Of Isis and Osiris or Of the Ancient Religion and Philosophy of Egypt, Plutarch, The Moralia.
Anubis & Horus having tea in Cairo.

Anubis & Horus having tea in Cairo.
J&K, 2006

 
The New Mithraeum

46. The following is the opinion of the great majority of learned men. By some it is maintained that there are two gods, rivals as it were, authors the one of good and the other of evil. Others confine the name of god to the good power, the other they term demon, as was done by Zoroaster the Magian, who is said to have lived to old age five thousand years before the Trojan war. He calls the one Horomazes, the other Areimanius. The former he assserts is of all natural phenomena most closely akin to the light, the latter to darkness, and that Mithra holds an intermediate position. To Mithra therefore the Persians give the name of the mediator. Moreover he taught men to offer to Horomazes worthy and unblemished sacrifices, but to Areimanius imperfect and deformed. For they bruise a kind of grass called molu in a trough, and invoke Hades and Darkness; then mixing it with the blood of a slaughtered wolf they carry it to a sunless place and throw it away. For they regard some plants as the property of the good god, and some· of the evil demon; and so also such animals as dogs and birds, and hedgehogs belong to the good deity, and the water rat to the evil. Of these last therefore it is meritorious to kill as many as possible.

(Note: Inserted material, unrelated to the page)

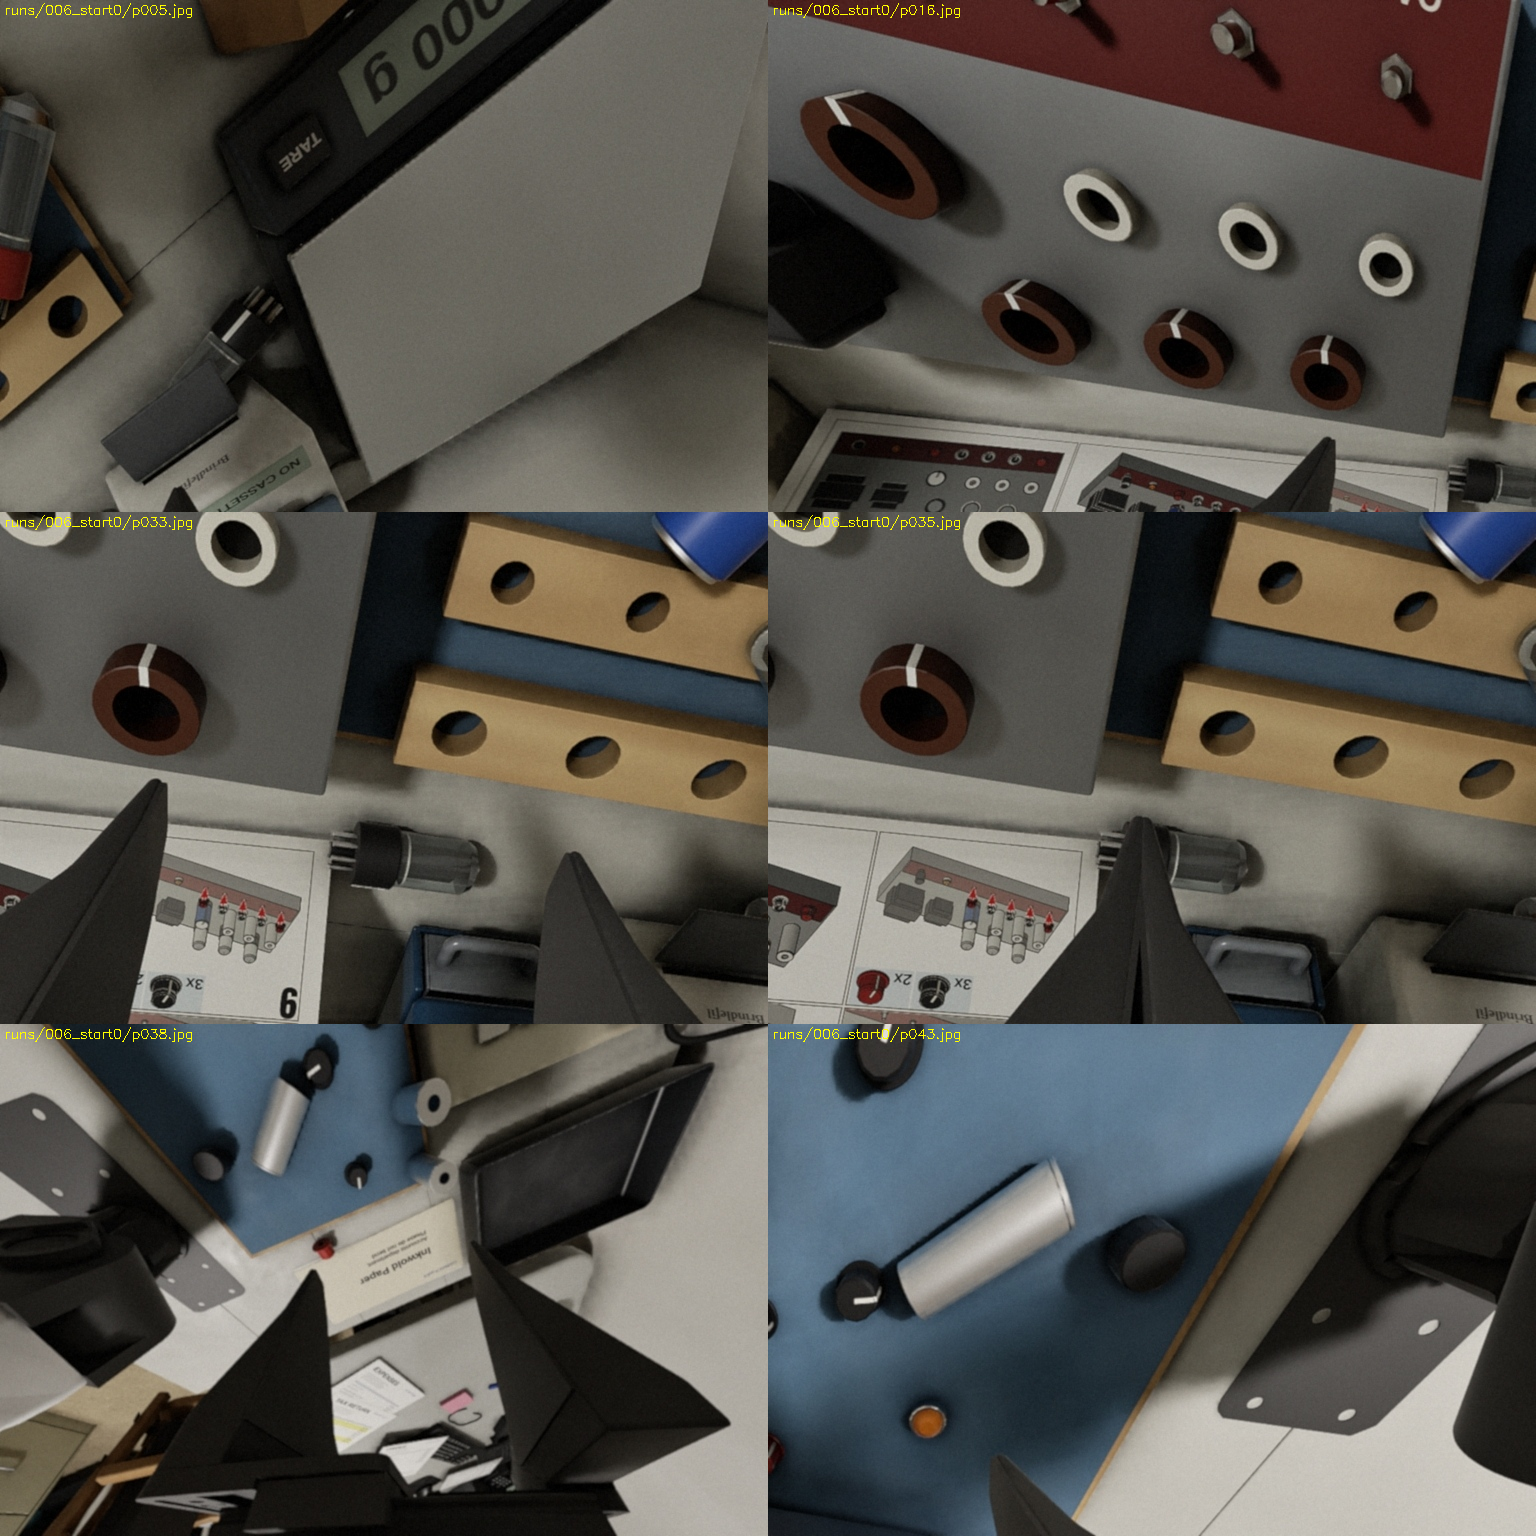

47. They have also many stories to relate concerning the gods, for example that Horomazes was born of the purest light, Areimanius of the darkness, and these are hostile to one another. The former created six gods, the first three deities respectively of good-will, truth, and orderliness, the others of wisdom, wealth, and a good conscience. By the latter rivals as it were to these were formed of equal number. Then Horomazes extended himself to thrice his stature as far beyond the sun as the sun is beyond the earth, and adorned the heaven with stars, appointing one star, Sirius, as guardian and watcher before all. He made also other twenty-four gods and placed them in an egg, but Areimanius produced creatures of equal number and these crushed the egg […] wherefore evil is mingled with good. At the appointed time however Areimanius must be utterly brought to nought and destroyed by the pestilence and famine which he has himself caused, and the earth will be cleared and made free from obstruction, the habitation of a united community of men dwelling in happiness and speaking one tongue. Theopompus further reports that according to the magi for three thousand years in succession each of the gods holds sway or is in subjection, and that there will follow on these a further period of three thousand years of war and strife, in which they mutually destroy the works of one another. Finally Hades will be overthrown, and men will be blessed, and will neither need nourishment nor cast a shadow. And the deity who has accomplished these things will then take rest and solace for a period that is not long, especially for a god, and moderate for a sleeping man. To this effect then is the legendary account given by the magi.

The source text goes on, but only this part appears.